Negligence is a civil tort that occurs when a person breaches his duty of care given to another, causing that other person to incur some hardship or legal injury. Negligence can be defined in layman’s terms as the failure to discharge or the failure to perform anything owing to reckless behavior. Negligence was defined in Blyth v. Birmingham Water Works Co as the failure to do something that a prudent or reasonable person would do or doing something that a prudent or reasonable person would not do.
Two Meanings in Tort
Negligence as a state of mind: it is a mode of committing a certain tort. This is said to be a very subjective meaning of negligence given by Austin Solomon and Winfield.
Negligence as a type of contract or conduct: it is the conduct that involves the risk of causing damage it’s an objective meaning of negligence that treats the negligence as a separate as well as specific kind of tort.
In the case of Heaven v/s Pender (1883), it was stated that actionable negligence consists in the neglect of the use of ordinary care or skill towards a person to whom the defendant or is the duty of observing ordinary care or skill by which neglect the plaintive has suffered to his person or property.

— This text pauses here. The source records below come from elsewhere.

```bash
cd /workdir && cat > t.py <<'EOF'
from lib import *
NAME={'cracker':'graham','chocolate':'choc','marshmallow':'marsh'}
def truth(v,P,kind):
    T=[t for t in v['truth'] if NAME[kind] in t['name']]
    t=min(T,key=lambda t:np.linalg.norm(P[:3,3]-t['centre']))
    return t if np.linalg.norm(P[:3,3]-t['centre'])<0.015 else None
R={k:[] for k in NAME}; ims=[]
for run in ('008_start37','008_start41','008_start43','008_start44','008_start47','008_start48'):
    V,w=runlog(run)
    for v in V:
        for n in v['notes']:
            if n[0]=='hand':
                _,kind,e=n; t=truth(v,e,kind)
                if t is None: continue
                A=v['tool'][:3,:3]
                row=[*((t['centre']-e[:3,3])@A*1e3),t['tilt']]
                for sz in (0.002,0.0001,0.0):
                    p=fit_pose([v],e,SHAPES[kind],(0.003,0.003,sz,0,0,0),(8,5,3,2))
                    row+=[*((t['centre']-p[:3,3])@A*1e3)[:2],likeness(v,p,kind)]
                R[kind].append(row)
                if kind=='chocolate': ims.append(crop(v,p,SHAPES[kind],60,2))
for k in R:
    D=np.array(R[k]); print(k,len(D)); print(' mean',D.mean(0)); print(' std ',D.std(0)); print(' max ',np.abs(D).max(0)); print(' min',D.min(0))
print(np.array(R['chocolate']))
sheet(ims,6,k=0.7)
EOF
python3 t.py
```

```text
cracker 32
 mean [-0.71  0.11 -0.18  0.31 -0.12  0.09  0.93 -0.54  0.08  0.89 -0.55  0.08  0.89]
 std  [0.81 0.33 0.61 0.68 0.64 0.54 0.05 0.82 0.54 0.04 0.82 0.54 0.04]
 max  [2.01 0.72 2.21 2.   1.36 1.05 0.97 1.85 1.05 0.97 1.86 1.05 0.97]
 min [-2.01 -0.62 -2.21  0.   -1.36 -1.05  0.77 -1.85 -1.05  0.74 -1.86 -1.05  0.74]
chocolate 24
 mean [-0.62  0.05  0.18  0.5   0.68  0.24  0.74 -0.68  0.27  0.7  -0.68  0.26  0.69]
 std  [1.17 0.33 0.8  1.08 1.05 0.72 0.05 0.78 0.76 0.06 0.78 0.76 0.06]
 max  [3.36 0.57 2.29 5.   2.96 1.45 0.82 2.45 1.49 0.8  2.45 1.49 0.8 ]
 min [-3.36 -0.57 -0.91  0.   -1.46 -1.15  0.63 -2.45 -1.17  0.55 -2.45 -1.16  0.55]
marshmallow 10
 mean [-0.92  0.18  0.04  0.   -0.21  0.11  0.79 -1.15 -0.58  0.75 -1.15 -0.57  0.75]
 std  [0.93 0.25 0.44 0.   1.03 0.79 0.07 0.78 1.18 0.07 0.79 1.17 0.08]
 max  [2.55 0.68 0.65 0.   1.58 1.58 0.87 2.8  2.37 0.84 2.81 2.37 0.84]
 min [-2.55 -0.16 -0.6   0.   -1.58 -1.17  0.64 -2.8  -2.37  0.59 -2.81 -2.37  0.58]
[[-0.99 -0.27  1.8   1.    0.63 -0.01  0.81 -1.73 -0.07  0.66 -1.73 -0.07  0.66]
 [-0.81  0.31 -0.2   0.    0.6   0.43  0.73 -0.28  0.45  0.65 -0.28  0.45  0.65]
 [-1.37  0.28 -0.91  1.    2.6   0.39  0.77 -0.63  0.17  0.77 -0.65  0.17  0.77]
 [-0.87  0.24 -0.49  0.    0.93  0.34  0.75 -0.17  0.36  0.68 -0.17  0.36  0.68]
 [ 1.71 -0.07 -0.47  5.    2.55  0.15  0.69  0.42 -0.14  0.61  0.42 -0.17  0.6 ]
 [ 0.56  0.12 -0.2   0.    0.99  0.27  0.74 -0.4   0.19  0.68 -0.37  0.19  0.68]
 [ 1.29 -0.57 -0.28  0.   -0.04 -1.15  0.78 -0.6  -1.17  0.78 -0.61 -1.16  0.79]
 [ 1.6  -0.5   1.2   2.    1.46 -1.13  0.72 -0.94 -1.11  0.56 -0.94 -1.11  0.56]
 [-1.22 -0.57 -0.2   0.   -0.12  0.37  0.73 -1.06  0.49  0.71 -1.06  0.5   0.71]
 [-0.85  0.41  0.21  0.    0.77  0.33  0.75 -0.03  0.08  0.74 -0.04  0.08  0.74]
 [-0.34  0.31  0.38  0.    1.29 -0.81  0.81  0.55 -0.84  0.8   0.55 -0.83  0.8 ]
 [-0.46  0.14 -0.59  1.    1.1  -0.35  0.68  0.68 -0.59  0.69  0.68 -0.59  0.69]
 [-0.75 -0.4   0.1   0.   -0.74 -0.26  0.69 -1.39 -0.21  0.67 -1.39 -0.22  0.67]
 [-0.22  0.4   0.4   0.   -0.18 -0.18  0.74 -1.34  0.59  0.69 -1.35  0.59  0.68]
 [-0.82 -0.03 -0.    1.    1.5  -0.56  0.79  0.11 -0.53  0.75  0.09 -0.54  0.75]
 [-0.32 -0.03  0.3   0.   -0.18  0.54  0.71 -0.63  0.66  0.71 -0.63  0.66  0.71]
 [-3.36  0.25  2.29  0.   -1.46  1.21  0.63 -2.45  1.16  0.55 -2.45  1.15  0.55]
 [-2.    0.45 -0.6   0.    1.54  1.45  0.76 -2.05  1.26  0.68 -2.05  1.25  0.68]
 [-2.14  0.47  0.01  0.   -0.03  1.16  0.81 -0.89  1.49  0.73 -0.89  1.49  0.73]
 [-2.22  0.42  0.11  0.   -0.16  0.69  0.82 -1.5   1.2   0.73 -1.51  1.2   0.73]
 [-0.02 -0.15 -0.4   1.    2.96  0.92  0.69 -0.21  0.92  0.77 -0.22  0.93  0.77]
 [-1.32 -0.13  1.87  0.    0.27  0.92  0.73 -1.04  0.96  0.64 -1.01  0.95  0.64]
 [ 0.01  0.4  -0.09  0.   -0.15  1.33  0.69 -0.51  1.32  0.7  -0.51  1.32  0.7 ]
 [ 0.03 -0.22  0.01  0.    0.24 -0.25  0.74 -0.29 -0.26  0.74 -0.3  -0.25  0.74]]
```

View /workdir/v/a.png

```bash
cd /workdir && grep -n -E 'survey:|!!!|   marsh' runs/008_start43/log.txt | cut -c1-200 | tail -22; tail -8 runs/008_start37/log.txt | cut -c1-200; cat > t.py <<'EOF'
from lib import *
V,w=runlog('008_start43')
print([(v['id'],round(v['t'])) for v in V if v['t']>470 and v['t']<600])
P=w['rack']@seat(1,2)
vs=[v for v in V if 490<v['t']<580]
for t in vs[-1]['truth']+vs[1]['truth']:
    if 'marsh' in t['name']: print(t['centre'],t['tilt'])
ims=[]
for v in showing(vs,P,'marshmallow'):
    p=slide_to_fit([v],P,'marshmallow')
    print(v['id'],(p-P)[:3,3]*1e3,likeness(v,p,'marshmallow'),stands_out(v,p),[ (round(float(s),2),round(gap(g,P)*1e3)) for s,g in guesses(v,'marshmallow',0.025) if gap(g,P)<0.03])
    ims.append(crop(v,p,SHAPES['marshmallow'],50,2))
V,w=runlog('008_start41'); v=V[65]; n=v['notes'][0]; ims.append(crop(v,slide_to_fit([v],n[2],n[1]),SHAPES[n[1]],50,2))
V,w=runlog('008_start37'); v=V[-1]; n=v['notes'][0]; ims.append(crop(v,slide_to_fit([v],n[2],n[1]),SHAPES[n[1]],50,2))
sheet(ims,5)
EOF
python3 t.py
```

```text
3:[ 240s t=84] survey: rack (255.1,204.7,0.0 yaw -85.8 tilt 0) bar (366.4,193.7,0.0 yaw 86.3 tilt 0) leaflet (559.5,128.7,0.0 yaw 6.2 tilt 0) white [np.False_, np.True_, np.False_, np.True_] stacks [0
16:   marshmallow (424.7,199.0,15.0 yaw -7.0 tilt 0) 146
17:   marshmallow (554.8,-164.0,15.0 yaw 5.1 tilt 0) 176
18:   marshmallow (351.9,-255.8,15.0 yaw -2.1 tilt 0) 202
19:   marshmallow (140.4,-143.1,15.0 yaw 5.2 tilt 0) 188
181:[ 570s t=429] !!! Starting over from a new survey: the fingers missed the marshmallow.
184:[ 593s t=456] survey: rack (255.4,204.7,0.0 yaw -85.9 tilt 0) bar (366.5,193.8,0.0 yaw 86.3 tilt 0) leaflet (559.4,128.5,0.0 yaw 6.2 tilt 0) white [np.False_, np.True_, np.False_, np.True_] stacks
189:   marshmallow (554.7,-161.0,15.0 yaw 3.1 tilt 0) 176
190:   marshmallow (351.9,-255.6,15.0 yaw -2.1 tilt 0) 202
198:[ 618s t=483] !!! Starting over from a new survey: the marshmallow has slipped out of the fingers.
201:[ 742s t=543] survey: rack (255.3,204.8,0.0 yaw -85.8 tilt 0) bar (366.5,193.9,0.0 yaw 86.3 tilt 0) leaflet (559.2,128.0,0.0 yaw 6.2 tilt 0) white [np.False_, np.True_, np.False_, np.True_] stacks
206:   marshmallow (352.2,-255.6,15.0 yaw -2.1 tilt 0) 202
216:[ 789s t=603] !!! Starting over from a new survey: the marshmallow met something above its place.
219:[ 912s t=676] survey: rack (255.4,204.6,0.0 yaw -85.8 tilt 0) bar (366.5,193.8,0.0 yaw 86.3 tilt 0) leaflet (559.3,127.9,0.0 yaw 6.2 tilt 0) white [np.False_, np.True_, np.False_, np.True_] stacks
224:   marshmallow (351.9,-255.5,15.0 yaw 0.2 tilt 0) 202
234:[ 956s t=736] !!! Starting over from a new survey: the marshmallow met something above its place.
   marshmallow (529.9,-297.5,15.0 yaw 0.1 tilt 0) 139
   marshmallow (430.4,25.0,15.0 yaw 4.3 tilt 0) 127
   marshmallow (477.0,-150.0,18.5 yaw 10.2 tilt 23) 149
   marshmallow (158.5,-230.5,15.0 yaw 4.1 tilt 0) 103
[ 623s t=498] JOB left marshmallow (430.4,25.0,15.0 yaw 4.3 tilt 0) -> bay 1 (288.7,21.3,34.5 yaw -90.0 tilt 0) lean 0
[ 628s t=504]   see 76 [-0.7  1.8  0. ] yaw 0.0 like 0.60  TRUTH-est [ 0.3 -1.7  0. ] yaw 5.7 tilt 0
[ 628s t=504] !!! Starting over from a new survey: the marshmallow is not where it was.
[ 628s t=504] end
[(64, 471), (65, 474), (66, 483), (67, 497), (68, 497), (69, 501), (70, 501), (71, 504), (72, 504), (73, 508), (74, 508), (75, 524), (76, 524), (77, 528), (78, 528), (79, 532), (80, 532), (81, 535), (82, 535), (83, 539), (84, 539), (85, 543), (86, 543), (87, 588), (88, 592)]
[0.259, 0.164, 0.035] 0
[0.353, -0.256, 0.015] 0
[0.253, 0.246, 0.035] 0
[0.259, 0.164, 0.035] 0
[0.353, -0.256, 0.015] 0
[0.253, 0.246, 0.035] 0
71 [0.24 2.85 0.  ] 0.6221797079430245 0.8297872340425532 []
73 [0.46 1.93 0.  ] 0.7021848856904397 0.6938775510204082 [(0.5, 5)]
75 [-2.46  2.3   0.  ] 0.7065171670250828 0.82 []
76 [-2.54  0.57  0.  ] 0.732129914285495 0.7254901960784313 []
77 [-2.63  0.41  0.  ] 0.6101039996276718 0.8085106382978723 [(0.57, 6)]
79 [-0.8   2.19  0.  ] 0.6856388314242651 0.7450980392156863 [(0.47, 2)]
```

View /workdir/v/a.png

In an action for negligence the plaintive needs to prove the following essential elements:
1.The defendant owed the plaintiff a duty of care: This simply implies that the defendant owed the plaintiff a legal responsibility rather than a moral, religious, or social duty. It is not enough to demonstrate that the defendant was reckless; the plaintive must also demonstrate that the defendant owed the plaintive a specific legal duty of care.
Whether or not the defendant owes a responsibility to the plaintiff is determined by the reasonable foreseeability of the plaintiff’s injury. The court stated in this case that duty emerges only when a person is close to the person or property of another. However, rather than just proving that the harm was foreseeable, it must be proven that there was a reasonable possibility of the injury. It’s not like we have a duty to protect against plausible possibilities rather than spectacular ones.
In Fardon v/s Harcourt (1932), the defendant had parked his automobile on the side of the road and had left his dog inside. The dog leaped out and destroyed a glass panel, causing the plaintiff to be injured while passing the car. It was found that the defendant could not be held accountable for the accident because there was no reasonable apprehension of the act. Further, if the duty of care is not initially owed to the plaintiff and he still suffers the injury then also the plaintiff cannot sue.
2. Breach of duty: When the first criterion is met, the next stage is to prove that there was a violation of duty. The defendant is expected to carry out his responsibilities in a fair manner. The deciding factor is whether or not the defendant exercised reasonable care. A defendant violates such a responsibility when he or she fails to exercise reasonable care in carrying out the duty. In Ramesh Kumar Nayak v. Union of India (1994), the post authorities failed to keep a post office’s compound wall in good shape, resulting in the defendant’s injuries. The postal authorities were found to be guilty since they had a duty to maintain the post office buildings and the collapse occurred as a result of their failure to do so. As a result, they were forced to pay restitution.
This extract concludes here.